Hotter weather and higher natural gas prices pushed up energy market costs in the California Independent System Operator territory in the second quarter, nearly doubling day-ahead electricity prices from the same period a year ago, the ISO's independent market monitor said.
Gas prices increased at both the SoCal CityGate and PG&E CityGate hubs, which drove up marginal energy prices across the ISO footprint, the Department of Market Monitoring said in its Second Quarter Report on Market Issues and Performance.
"Increases were due to a period of extreme heat in the West on some days in June, higher natural gas prices, and ongoing drought conditions causing low hydroelectric production," DMM said.
The day-ahead market was structurally uncompetitive for more hours than in any second quarter in the past five years, DMM said in the report. DMM uses two methods, known as the pivotal supplier test and the residual supply index, to measure market competitiveness.

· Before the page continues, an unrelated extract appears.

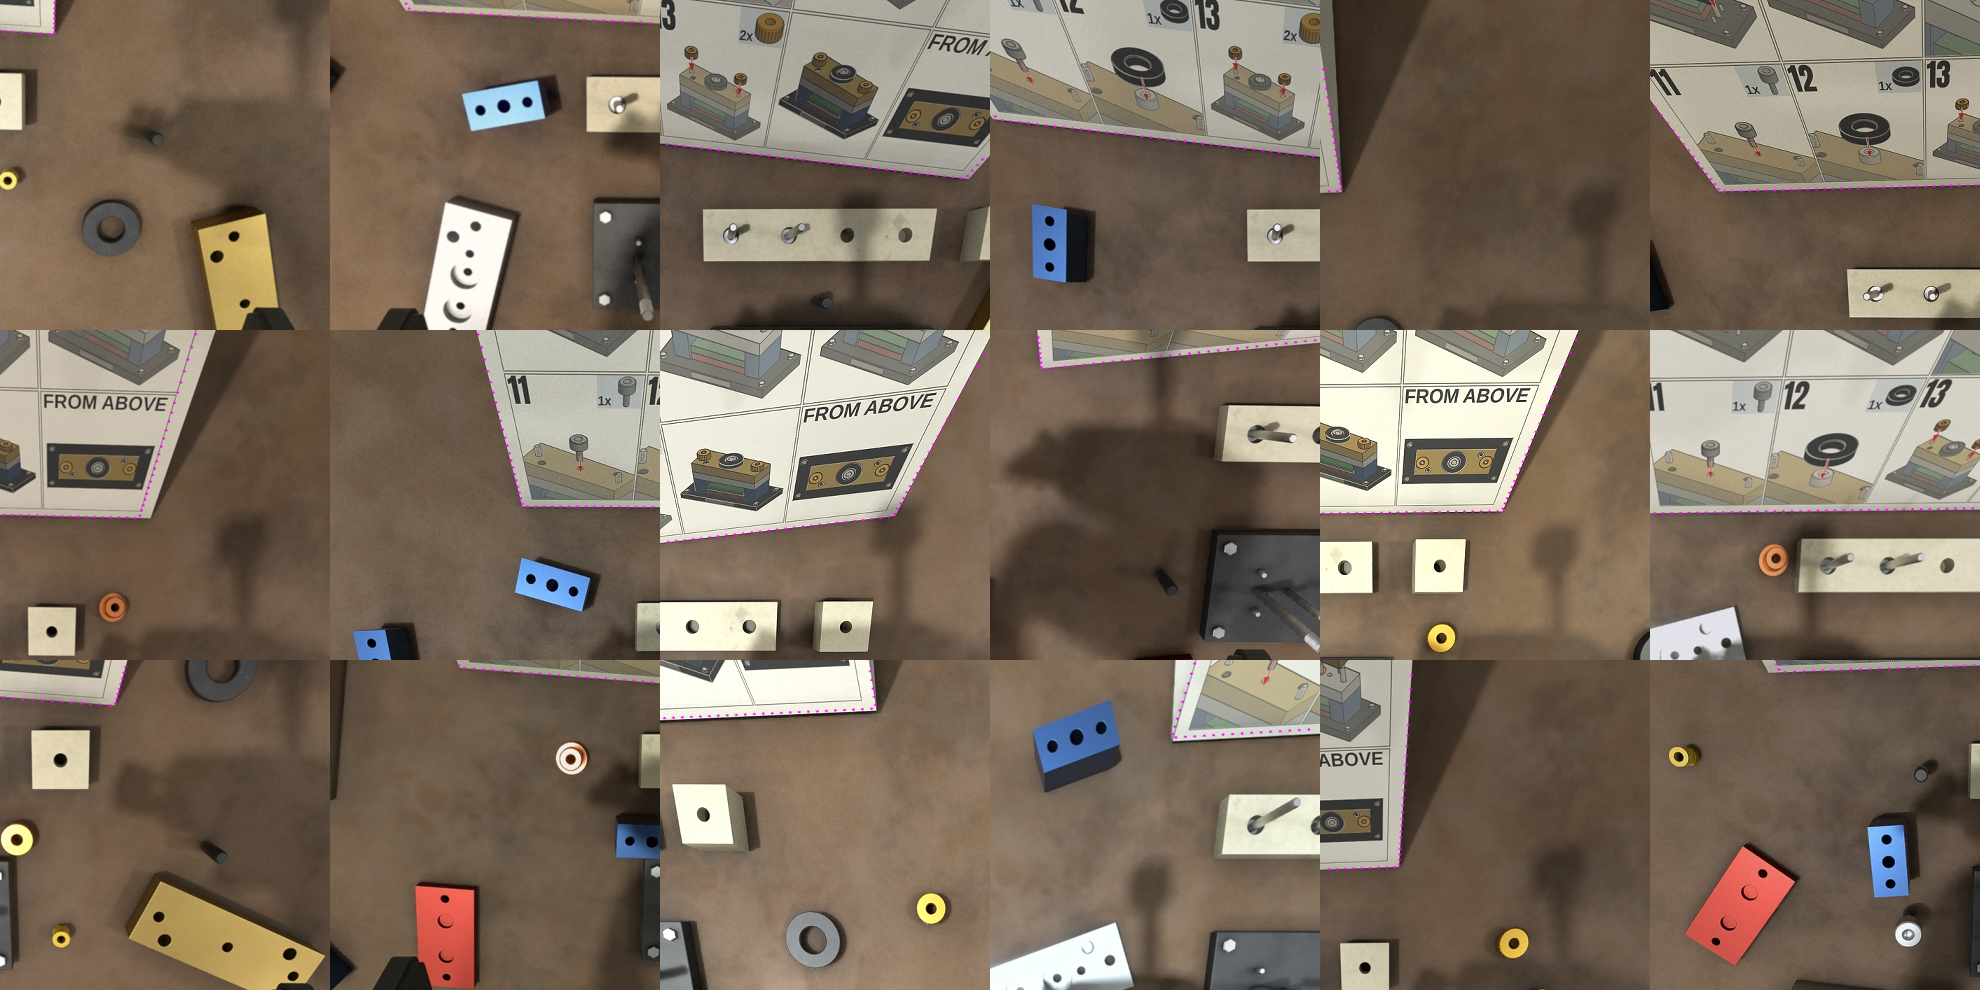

"In the electric industry, measures based on two or three suppliers in combination are often used because of the potential for oligopolistic bidding behavior," DMM said. "The potential for such behavior is high in the electric industry because the demand for electricity is highly inelastic, and competition from new sources of supply is limited by long lead times and regulatory barriers to siting of new generation."
Average five-minute prices were lower than both 15-minute and day-ahead market prices in the second quarter, with day-ahead prices averaging $40/MWh, 15-minute prices averaging $36/MWh, and five-minute prices averaging $33/MWh.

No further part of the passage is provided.